■『ぼくのわたしの勇者学』キャラとの対比も楽しんで
――では、灰呂の登場回以外で注目してほしいエピソードは何ですか?
島崎:みんな気になっていたであろう『ぼくのわたしの勇者学』(以下、『勇者学』)とのコラボエピソードです。観てくださった方はわかると思いますが、『斉木』のキャストで『勇者学』のキャラを演じさせていただきました。

――主人公の鋼野剣を神谷さん、火野木望を茅野愛衣さん(『斉木』では照橋心美役)、宗村まさゆきは小野大輔さん(『斉木』では燃堂力役)、そして島崎さんは河野盾を演じていました。
島崎:『斉木』での立ち位置を考えつつキャスティングされたようなんですが、楠雄と鋼野剣は性格が真逆なので、神谷さんはアフレコをすごく楽しみにしていたようです。「俺がこの現場でずっと我慢してきたことをやれる!」って(笑)。
ただ、ギロチンのまさゆき(宗村まさゆきのあだ名)と燃堂はちょっと近いキャラクターです。燃堂はしっかりおバカなので、迷いゼロで「お?」「お?」と言っていれば成立するんですけど、ギロチンのまさゆきも燃堂ほどではないもののおバカではあるので(笑)。
――おバカというジャンルで差を付けなければいけなくなったと。
島崎:小野さんが「ちょっと……どうしようかな……」とキャラを探っている光景は、『斉木』の現場でははじめて見たので新鮮でした。
あとは、才虎芽斗吏役の松風雅也さんが、ブタこと小野石男を演じたのもギャップがあって面白かったです。
――才虎は大金持ちですけど、ブタは典型的なオタクでしたからね。
島崎:ヒエラルキーの違いみたいなものを感じました。『勇者学』単体で観るのももちろん面白いんですが、『斉木』のキャラとの対比を見るのも面白かったです。もともと『勇者学』を本誌で読んでいて好きだった僕としては、感慨深くもありました。
なので今後の麻生先生には『勇者学』のアニメをやって、その間に先生に『斉木』の続きを描いてもらって、また『斉木』のアニメをやって、『勇者学』を連載してもらって……という無限ループを生み出してもらいたいくらいです。

――それくらい両方やり続けたいと。
島崎:本当に! 先生のご都合もあると思うのであくまで願望ですが、そんな夢も広がる『勇者学』のコラボでした。
あと、『Ψ始動編』で印象に残っているのは、楠雄が動揺しているシーンです。
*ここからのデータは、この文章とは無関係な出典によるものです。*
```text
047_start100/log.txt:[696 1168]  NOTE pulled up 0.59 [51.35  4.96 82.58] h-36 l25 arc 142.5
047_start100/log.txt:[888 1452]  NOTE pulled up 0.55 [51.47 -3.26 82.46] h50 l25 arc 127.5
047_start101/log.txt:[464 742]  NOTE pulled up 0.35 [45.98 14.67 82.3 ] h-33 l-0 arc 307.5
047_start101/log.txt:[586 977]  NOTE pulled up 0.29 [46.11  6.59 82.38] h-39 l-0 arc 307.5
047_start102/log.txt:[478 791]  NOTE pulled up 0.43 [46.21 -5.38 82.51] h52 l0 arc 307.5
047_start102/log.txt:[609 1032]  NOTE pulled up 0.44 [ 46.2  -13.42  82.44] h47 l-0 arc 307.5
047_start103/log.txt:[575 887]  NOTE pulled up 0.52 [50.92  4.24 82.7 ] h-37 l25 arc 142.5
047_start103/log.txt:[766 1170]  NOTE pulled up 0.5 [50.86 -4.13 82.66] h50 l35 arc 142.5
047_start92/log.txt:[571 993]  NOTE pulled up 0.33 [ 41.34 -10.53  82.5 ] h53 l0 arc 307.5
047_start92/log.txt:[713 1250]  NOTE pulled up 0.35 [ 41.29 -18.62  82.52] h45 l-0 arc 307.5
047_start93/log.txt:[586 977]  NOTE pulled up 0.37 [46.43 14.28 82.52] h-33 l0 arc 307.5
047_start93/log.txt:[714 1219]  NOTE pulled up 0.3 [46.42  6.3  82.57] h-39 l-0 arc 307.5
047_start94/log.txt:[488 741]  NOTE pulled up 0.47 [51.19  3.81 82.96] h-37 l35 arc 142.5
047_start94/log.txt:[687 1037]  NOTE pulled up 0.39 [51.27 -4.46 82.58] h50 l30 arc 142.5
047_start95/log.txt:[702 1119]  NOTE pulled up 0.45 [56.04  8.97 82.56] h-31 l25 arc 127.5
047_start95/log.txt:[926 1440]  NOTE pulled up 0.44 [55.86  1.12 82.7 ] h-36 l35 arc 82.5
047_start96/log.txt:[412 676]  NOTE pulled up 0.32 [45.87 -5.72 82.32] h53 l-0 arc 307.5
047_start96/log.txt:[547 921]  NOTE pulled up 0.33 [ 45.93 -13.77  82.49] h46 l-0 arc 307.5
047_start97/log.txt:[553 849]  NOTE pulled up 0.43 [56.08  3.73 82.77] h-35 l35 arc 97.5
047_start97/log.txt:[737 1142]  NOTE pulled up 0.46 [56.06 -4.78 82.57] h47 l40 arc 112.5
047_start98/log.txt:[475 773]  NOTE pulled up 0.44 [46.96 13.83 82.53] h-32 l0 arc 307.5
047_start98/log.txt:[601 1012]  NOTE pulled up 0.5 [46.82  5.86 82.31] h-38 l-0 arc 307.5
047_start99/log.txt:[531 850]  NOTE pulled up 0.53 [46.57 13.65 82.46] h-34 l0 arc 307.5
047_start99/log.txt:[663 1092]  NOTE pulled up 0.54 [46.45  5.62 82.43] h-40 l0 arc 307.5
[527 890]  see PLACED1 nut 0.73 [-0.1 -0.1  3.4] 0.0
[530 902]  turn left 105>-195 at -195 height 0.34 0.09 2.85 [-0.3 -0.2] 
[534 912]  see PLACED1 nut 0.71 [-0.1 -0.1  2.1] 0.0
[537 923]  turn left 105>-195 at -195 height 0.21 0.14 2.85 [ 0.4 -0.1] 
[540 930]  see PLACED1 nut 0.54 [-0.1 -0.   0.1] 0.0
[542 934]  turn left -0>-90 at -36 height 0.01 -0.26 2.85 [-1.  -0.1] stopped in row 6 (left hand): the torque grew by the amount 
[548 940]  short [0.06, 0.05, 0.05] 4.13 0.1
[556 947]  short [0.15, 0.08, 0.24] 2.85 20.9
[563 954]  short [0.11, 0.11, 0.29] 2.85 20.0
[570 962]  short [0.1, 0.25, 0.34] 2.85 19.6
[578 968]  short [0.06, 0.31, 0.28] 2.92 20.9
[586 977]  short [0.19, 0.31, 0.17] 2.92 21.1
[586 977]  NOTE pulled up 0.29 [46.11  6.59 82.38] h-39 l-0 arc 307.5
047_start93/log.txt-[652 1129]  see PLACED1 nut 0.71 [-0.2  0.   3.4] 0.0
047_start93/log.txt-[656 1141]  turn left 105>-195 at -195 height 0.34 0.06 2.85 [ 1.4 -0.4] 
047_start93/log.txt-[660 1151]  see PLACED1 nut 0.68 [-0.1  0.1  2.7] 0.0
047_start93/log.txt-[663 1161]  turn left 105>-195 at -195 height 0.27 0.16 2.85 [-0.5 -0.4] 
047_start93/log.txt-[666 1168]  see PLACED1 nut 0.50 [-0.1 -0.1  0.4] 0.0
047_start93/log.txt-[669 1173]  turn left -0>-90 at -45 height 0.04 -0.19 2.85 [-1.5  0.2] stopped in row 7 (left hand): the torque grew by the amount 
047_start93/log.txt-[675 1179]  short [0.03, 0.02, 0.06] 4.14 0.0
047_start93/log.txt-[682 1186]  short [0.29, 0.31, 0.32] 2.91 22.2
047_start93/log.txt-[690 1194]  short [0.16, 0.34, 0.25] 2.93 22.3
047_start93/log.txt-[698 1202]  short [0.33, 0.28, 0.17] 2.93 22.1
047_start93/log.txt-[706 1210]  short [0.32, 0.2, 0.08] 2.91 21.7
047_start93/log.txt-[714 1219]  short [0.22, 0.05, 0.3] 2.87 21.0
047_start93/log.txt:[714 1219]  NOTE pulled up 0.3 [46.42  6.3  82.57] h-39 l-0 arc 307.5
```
「最強の超能力者なのに、うろたえている姿も見られるなんて……!」と、グッと来るものがありました。
感情を出す場面やテレパシーでなくかけ合う場面もあって、今までにはない人間らしい楠雄が見られるのも嬉しかったです。ここまで積み重ねてきたからこそだなと思います。
■手紙から『斉木』の魅力を痛感
――Netflixでの全世界配信ということで、字幕28カ国/吹き替え8カ国に展開。日本でも一部の言語には切り替えられます。
島崎:Netflixさんって、ローカライズがすごく丁寧な印象なんです。だから、たとえセリフ量が多くてスピードが速い『斉木』であっても、ちゃんと各国の方に楽しんでもらえると思います。
――ともあれ、言語によってはセリフで画面が埋まりそうだなと思うこともあります。
島崎:そうなんですよね!(笑) 以前、各国の『斉木』のタイトルロゴを見させてもらったんですが、日本だとふりがなが書いてある部分が言語によって全然違うんですよ。サブタイトルでも入っているのかなと思うくらい。
でも、何より注目は吹き替えです。言語によっては圧縮しているのかもしれないですが、喋りやすい言語なら「あれ、俺らより……」ってなるかもしれない(笑)。それがすごく楽しみです。
これを読んでくださったみなさん、興味本位でいいので、ぜひ世界各国の言語に切り替えてみてください。面白い体験ができると思います。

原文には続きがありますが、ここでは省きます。